This means drilling contractors with older fleets may need to invest in new technology in order to remain relevant in this market, Mr Menefee said. He acknowledged that it’s a challenge to find capital for such technology in this environment. “Business is sustainable, and we as drilling contractors must continue to invest in technology and training for the workforce and rigs of the future.”
Still, drilling contractors must be selective about their upgrades. “There are a lot of rigs that were running back in 2014 that probably needed to be retired or scrapped. Probably the only reason they were working is because oil was $100,” Mr Menefee said. At some point, the costs it will take to upgrade these rigs will become so high that it’s easier for a contractor to build a brand-new rig.
“There was a time when I wondered if we would ever have newbuild discussions again, but this industry is resilient and technology continues to change so fast. Upgrading rigs, as the industry has done in the past, simply won’t cut it. Now we are manufacturing wellbores on large pads, rather than one-off wells here and there. Commodity prices in the $50 range forces all of us to be more cost effective. As we look for ways to cut costs, we become a better industry capable of producing oil and gas safely and more efficiently.”

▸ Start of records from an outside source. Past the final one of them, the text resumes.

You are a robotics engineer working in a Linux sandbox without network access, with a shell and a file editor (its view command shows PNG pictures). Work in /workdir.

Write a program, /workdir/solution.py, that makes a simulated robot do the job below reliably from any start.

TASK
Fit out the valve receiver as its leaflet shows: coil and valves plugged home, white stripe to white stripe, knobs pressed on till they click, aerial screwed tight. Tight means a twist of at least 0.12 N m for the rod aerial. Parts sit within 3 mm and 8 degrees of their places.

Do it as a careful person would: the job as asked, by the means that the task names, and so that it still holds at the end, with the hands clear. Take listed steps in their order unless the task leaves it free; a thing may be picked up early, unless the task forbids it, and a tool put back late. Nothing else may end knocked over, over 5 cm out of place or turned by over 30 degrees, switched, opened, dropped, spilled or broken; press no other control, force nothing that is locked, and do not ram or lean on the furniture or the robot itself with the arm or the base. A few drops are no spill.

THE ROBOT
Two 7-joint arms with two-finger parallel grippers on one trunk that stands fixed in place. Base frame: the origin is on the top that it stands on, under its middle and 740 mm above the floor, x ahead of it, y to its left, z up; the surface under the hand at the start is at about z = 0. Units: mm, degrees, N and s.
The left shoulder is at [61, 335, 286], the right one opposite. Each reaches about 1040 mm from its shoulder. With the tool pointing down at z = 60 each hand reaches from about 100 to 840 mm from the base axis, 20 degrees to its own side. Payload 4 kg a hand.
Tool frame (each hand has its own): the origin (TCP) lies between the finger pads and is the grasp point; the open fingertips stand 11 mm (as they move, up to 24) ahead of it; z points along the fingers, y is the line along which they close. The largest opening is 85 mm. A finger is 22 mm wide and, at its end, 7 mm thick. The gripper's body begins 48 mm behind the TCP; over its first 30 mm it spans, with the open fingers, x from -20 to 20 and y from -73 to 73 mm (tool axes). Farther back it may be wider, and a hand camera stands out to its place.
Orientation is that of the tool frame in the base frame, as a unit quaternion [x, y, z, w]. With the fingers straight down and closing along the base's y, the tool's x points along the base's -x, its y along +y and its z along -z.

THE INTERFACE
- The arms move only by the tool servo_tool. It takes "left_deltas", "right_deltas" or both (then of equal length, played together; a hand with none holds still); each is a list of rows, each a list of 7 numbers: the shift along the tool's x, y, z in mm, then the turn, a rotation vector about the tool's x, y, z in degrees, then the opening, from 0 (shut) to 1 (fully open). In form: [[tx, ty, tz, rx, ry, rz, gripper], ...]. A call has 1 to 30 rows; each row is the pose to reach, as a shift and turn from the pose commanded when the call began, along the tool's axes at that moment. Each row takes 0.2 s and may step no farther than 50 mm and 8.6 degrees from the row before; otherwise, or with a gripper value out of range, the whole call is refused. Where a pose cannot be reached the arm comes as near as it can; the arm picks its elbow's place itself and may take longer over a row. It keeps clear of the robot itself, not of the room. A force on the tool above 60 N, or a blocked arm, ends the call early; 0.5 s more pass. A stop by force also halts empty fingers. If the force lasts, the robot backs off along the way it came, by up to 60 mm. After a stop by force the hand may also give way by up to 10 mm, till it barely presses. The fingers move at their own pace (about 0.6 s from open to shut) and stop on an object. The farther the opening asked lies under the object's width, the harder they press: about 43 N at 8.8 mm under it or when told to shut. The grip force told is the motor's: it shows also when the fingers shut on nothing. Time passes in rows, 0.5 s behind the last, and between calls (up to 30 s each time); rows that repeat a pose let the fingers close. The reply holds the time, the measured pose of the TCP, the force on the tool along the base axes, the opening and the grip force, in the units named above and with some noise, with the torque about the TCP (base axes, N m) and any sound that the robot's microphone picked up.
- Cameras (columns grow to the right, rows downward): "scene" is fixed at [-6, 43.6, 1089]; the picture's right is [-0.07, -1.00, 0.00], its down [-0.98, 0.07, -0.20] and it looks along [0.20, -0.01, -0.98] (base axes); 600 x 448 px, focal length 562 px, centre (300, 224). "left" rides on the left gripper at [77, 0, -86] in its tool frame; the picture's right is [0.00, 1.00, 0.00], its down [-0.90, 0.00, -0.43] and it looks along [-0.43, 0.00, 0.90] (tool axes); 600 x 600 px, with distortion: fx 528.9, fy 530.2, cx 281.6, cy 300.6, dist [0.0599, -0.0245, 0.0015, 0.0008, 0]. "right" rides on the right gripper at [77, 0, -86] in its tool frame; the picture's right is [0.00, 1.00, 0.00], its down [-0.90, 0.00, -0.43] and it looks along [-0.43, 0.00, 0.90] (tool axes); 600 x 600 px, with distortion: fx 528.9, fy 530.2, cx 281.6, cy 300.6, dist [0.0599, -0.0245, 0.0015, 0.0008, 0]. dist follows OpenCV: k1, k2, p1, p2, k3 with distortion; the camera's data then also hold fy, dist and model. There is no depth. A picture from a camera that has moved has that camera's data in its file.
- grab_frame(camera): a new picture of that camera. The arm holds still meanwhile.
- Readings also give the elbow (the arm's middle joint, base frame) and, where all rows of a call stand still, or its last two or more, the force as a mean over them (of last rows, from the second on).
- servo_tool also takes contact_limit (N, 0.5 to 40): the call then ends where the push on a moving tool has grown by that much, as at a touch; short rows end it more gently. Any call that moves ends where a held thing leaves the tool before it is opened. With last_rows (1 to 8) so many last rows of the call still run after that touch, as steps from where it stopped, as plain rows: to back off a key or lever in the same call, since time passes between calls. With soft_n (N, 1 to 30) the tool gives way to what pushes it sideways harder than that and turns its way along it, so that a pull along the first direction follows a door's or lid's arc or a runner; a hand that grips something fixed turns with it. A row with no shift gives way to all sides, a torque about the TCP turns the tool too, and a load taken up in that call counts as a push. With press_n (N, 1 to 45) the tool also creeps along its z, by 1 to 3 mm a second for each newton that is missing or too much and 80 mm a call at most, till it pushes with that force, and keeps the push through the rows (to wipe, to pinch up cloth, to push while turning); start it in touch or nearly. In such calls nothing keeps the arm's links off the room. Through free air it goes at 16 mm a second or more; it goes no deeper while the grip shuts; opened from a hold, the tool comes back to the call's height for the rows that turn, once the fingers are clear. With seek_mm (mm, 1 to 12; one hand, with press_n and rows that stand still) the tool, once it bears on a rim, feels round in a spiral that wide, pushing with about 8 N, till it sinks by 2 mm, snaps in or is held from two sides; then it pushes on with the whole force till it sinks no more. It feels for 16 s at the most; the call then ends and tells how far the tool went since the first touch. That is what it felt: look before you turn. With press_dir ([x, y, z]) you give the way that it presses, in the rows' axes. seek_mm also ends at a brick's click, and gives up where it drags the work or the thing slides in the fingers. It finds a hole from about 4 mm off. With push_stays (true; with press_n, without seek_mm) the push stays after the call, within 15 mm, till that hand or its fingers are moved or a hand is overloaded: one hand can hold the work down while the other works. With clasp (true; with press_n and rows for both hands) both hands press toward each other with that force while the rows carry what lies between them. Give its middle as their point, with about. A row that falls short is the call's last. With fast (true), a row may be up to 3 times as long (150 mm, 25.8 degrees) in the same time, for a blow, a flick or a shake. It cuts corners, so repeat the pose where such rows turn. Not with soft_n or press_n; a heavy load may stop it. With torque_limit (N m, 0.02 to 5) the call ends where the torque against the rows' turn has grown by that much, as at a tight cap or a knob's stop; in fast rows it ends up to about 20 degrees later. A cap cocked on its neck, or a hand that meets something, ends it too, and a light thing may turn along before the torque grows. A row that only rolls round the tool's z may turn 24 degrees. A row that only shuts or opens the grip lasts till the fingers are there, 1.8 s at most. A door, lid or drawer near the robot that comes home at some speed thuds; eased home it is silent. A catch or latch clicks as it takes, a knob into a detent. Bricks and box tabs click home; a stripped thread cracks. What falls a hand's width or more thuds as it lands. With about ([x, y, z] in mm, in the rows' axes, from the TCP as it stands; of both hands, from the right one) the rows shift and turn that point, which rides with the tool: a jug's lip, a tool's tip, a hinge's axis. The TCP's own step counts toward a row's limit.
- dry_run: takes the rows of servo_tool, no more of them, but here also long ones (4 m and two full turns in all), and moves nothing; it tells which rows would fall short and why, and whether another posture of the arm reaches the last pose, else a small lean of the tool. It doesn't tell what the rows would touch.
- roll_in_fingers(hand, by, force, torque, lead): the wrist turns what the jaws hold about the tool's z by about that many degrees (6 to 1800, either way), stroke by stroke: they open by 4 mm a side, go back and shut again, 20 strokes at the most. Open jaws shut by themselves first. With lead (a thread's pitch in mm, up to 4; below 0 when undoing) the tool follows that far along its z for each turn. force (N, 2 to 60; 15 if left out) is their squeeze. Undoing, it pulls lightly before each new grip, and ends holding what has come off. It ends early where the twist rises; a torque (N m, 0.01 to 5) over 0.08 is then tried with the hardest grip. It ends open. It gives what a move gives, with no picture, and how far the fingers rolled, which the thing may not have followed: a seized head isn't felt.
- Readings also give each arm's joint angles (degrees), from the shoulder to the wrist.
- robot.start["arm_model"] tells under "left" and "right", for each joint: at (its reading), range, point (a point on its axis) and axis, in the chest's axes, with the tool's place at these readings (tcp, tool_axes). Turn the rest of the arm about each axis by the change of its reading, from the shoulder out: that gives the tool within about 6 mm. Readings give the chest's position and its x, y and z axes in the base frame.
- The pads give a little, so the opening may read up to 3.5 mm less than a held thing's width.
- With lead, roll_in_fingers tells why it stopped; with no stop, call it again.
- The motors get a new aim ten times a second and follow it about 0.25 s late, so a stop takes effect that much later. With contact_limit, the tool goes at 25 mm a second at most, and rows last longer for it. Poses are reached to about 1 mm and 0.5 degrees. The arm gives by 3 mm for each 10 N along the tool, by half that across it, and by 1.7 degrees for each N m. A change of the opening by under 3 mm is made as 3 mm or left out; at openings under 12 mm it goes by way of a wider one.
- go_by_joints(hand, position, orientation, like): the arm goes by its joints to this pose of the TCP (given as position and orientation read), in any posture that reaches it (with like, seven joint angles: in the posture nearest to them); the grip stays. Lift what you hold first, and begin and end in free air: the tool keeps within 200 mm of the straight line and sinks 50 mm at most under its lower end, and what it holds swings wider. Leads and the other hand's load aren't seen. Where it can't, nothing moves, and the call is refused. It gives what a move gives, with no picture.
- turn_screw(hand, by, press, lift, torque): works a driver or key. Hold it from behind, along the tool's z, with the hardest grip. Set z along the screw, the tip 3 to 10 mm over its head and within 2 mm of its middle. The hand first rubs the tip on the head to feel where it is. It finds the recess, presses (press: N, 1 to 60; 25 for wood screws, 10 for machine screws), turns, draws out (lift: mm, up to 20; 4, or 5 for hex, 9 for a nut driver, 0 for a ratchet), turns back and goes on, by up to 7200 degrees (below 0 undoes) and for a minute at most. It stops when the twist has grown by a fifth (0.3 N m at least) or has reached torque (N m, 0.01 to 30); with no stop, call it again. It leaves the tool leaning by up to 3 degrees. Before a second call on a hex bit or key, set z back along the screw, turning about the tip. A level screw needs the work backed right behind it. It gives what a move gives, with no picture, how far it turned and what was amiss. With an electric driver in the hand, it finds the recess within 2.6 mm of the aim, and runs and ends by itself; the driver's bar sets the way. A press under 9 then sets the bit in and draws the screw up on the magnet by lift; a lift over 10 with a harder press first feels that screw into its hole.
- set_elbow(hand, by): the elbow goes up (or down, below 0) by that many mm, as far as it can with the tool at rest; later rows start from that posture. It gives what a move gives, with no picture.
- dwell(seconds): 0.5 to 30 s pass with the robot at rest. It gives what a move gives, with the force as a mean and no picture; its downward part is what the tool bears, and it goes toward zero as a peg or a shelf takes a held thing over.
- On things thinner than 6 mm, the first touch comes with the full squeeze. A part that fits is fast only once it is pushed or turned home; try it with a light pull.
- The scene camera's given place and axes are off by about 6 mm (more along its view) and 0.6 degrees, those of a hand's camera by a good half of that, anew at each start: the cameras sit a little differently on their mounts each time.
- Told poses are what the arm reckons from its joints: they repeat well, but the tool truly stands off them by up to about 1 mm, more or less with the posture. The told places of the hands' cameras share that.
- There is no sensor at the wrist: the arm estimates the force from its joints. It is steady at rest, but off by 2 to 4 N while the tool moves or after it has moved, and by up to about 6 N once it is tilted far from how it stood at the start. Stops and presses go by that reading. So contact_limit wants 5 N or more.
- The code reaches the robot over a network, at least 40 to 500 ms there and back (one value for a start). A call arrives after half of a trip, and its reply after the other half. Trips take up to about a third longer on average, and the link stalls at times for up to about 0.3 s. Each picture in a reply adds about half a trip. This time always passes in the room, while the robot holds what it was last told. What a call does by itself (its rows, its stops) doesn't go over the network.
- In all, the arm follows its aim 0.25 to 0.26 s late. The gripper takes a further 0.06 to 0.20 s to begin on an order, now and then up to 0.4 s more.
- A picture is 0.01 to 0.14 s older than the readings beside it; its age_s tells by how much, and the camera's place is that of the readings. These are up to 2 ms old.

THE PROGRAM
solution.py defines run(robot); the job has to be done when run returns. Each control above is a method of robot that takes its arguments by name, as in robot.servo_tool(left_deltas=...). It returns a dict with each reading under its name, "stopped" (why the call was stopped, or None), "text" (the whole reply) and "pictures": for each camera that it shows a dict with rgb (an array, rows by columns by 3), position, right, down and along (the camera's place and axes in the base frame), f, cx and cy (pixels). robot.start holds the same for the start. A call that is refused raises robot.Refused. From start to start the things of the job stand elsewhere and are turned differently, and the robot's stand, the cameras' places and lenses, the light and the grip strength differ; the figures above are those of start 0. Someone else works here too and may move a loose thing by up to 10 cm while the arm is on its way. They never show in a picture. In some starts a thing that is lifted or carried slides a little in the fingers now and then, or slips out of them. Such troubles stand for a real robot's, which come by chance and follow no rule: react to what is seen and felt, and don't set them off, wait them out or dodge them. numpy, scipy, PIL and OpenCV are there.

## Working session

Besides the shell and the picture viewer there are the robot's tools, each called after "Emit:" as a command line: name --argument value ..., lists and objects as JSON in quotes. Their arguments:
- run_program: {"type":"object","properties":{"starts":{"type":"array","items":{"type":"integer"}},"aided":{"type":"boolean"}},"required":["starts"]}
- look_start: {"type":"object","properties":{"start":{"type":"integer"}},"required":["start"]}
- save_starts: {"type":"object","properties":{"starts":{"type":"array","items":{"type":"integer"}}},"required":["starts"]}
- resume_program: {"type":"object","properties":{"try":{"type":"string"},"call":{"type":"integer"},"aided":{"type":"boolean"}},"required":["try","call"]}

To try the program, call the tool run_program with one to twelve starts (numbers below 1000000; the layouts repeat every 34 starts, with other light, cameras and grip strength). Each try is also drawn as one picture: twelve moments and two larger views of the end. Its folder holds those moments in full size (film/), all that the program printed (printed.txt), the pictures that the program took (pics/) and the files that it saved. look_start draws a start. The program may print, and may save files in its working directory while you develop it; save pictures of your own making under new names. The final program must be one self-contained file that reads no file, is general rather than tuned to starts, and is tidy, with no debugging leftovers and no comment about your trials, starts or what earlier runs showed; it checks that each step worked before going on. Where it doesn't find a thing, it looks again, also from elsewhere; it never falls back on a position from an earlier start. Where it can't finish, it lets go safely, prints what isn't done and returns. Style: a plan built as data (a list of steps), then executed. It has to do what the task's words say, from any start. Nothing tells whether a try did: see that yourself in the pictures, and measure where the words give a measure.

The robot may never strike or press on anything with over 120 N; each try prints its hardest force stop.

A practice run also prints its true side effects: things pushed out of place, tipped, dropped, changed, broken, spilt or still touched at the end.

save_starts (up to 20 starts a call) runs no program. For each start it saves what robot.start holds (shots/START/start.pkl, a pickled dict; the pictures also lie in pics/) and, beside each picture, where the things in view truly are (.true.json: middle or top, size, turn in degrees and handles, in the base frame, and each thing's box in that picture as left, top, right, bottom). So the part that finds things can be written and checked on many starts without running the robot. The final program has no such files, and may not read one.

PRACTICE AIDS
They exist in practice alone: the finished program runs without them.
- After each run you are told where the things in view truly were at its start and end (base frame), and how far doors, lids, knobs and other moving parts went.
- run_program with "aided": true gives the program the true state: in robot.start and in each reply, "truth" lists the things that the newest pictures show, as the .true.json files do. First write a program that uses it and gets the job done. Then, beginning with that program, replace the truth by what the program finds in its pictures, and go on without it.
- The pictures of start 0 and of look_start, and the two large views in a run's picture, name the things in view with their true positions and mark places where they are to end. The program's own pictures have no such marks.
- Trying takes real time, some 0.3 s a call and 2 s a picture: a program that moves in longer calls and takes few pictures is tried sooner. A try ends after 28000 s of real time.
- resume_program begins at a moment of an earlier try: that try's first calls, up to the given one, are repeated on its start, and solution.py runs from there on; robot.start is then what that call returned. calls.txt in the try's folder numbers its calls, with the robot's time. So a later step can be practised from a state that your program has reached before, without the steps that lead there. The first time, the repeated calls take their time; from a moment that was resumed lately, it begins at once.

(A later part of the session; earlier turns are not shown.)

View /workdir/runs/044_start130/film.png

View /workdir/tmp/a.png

Upgrades have not been a concern for Independence Contract Drilling due to its young fleet, however. Its ShaleDriller series rigs already feature 7,500-psi mud pumps, bi-fuel systems and walking capabilities. This helped the company keep its utilization rate up until the rig market bottomed out in May 2016, at which point only four of the company’s 14 rigs were working. Since that point, the contractor has put 10 rigs back to work. This means the contractor is now enjoying 100% utilization, and with the rig count still climbing, Mr Menefee signaled that newbuilds are possible. “If the market continues to be where it is now, I can see that we might start building again sometime this year,” Mr Menefee said.
Four of the company’s 10 rigs that have gone back to work are in the Haynesville, which has seen activity pick up since natural gas prices rose above $3 in November 2016. That play’s rig count has more than doubled from 14 in May 2016 to 32 now. “I don’t know that prices will ever get back to $5 or $6 as they have historically,” Mr Menefee said. “I think because we are more efficient and technology is better, E&Ps have made the commitment to drill in the Haynesville again.”
Of course, the Permian remains the onshore hot spot. Independence currently has seven rigs working in the Permian and an additional rig set to begin a contract there in Q2. “It was steady for us during the downturn, and the Permian will continue to be the bright spot for US onshore activity going forward.” One of the appeals of the play is how quickly wells can be drilled and production can be brought online, he said. On average, a well in the Permian can be drilled in 30 days – ranging from 20 days in the Midland Basin up to around 45 days in the Delaware Basin. Just five years ago, drilling time in the Permian averaged between 60 and 90 days.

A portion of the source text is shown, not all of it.